There is so much to learn in this book that centers on Fu Pei-mei, the Taiwanese woman who broke with tradition to show people how to cook. The traditional Chinese art of food preparation was something that you would not write down. It was instead passed down within the family, and the secrets were closely guarded--so when Pei-mei first wrote a cookbook, and then demonstrated the recipes on television, she was bringing Chinese food into the modern day. Her cookbooks were bilingual, so that they could be shared across language as well as being inter-generational. Then, like Julia Child and French cooking, she went on TV to demonstrate how exactly to make these recipes.
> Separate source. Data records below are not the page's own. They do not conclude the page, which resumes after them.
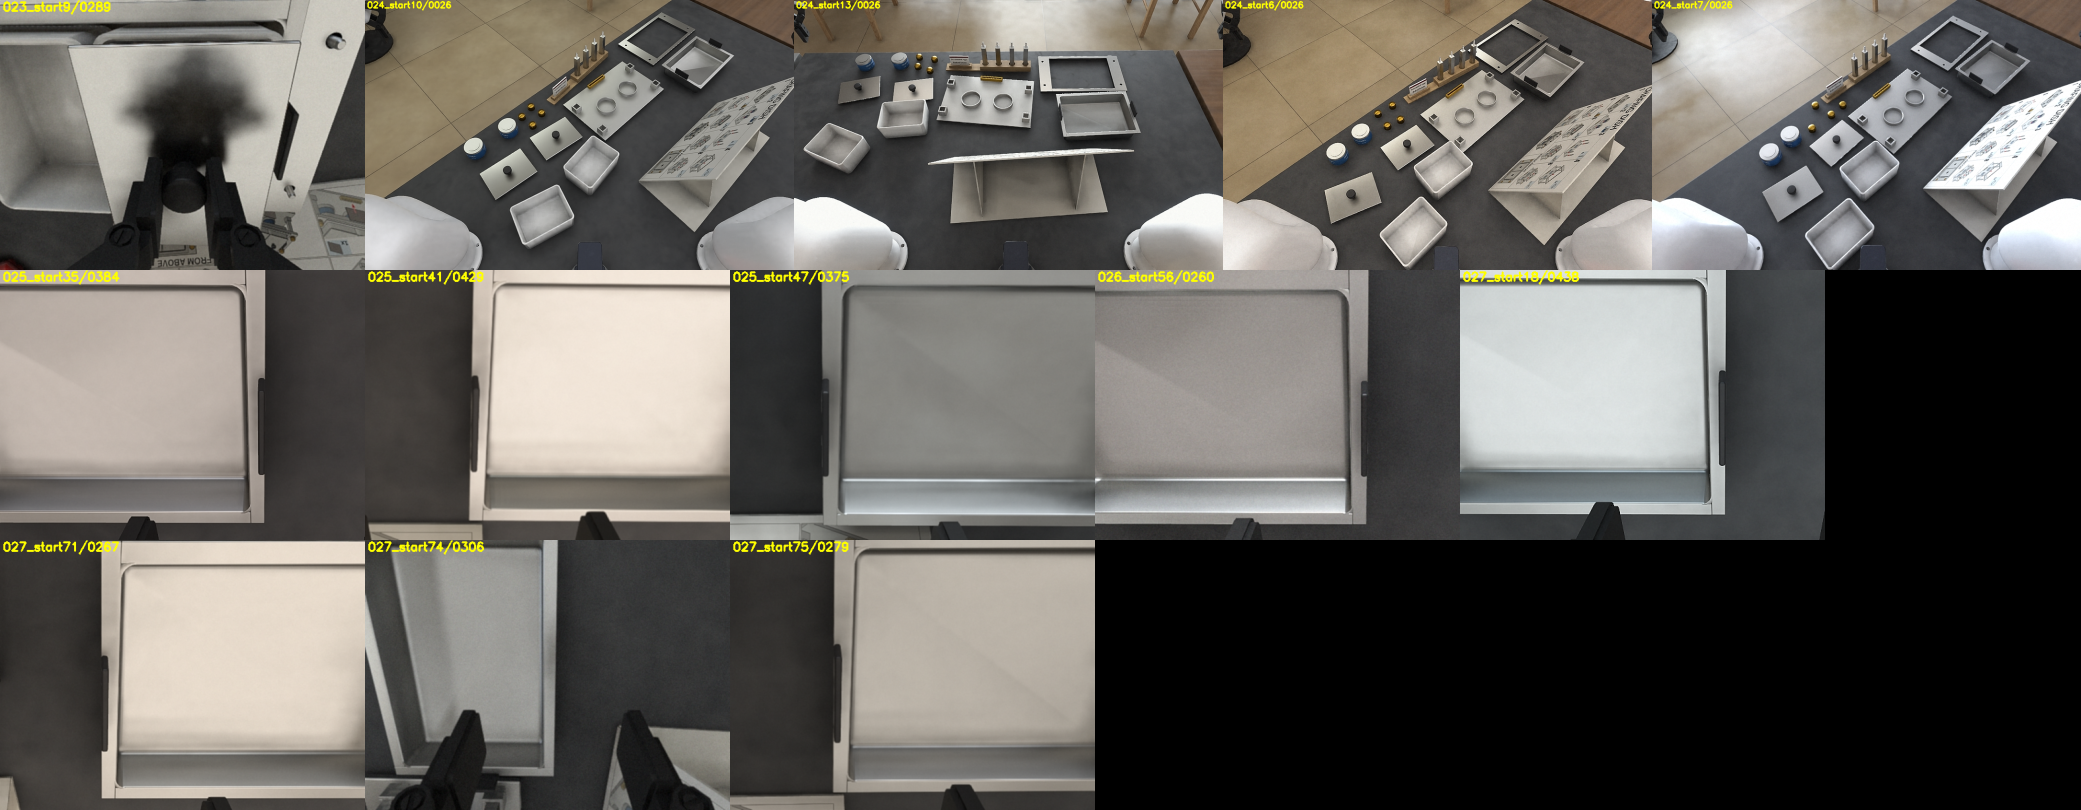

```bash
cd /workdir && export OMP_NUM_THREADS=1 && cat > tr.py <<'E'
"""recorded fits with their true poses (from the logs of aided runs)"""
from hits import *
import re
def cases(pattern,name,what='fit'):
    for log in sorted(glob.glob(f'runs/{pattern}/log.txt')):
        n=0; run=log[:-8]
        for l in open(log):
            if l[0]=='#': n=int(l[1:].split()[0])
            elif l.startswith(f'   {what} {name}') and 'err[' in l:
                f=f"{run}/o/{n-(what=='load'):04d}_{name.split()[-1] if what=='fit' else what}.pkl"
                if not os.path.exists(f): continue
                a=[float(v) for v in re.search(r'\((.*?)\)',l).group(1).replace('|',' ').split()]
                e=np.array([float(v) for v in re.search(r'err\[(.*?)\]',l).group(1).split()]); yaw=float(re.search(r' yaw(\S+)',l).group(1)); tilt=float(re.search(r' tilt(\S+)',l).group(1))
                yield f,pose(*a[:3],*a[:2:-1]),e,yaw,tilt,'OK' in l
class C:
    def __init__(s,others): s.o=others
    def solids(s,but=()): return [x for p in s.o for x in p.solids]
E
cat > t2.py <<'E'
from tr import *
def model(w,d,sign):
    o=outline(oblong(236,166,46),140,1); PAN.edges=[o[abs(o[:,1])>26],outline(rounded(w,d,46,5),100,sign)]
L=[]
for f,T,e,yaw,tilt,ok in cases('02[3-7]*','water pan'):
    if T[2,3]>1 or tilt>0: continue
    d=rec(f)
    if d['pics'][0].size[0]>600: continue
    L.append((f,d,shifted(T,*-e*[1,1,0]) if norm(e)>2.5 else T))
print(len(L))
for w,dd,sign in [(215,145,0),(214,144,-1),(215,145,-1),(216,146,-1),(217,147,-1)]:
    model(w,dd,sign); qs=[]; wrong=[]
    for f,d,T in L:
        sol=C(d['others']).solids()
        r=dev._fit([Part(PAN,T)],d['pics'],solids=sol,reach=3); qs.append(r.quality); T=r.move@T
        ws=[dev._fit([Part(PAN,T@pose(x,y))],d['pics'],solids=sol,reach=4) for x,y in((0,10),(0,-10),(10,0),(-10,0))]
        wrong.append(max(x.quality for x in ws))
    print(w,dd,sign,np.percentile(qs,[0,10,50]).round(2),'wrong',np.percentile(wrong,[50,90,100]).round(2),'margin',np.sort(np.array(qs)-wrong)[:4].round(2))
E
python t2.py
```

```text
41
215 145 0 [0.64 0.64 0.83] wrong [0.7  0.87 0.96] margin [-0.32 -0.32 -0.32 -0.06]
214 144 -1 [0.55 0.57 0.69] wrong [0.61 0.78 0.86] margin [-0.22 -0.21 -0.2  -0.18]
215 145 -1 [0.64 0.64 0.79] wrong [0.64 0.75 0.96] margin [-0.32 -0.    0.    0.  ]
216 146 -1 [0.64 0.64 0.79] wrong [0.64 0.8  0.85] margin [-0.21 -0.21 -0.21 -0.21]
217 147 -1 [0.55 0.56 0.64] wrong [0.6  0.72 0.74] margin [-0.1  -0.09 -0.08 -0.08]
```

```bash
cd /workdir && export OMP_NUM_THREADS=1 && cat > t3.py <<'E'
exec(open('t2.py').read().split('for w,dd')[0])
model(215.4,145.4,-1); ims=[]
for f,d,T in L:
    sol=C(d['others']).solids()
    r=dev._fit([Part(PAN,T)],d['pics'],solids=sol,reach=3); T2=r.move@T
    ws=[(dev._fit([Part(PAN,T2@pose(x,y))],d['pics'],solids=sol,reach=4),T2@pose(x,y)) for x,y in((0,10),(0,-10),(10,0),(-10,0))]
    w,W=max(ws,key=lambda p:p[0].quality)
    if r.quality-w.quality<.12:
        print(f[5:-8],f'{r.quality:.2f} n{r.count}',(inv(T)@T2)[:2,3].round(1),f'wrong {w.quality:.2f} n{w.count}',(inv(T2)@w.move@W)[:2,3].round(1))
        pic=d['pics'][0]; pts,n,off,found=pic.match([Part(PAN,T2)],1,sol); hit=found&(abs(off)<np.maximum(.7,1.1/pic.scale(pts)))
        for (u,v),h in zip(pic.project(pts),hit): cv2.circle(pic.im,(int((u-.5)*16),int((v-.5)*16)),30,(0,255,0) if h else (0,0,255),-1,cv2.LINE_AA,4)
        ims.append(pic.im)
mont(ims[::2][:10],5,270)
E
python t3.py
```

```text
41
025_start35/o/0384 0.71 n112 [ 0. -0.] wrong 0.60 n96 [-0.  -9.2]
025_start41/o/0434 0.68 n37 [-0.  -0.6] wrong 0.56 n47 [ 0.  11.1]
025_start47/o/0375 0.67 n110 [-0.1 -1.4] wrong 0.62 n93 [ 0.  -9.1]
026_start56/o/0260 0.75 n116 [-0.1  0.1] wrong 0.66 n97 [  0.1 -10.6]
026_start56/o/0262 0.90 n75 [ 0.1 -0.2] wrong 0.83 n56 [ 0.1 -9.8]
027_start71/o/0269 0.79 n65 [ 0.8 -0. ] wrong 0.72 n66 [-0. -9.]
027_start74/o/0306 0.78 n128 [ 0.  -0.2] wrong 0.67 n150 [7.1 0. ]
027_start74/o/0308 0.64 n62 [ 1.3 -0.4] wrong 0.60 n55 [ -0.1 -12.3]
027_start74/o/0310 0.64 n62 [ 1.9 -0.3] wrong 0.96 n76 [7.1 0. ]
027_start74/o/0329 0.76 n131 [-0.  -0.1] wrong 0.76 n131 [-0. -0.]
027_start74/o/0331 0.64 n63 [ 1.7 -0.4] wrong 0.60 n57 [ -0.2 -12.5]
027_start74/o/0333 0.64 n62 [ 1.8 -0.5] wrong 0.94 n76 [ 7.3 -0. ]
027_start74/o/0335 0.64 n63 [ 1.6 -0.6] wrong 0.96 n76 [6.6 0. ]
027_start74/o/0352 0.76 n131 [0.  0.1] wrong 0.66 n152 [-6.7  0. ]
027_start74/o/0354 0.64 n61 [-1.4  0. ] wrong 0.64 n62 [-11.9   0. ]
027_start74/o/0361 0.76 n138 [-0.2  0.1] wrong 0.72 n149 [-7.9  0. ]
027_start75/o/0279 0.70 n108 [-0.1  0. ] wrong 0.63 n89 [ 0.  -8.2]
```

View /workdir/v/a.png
Chinese cooking prioritizes two essential qualities: huohuo (“fire-time”) and daogong (“knife-skill”). The former is the precision with which a cook can control the heat of her stove, the latter the blade of her knife. Think of the perfectly sliced green scallions, thin and trembling like blades of grass, that accompany a Peking duck or the way beef sliced for a stir-fry instantly cooks on a heated wok, evenly seared on the outside, still juicy and tender within. Both of these skills were broadcast live on Taiwan Television in 1962, when a housewife and cooking instructor named Fu Pei-mei was asked by the network to host a 20-minute cooking show. The set was makeshift, decorated by a cloth fish stapled to the wall. Fu had been asked to bring her own ingredients and equipment, which included her wok, cleaver and brazier--it was just as low budget as the PBS shows that Julia Child made, but despite all of this, both shows were both ground breaking and wildly popular. The author has introduced a Taiwan icon to an American audience.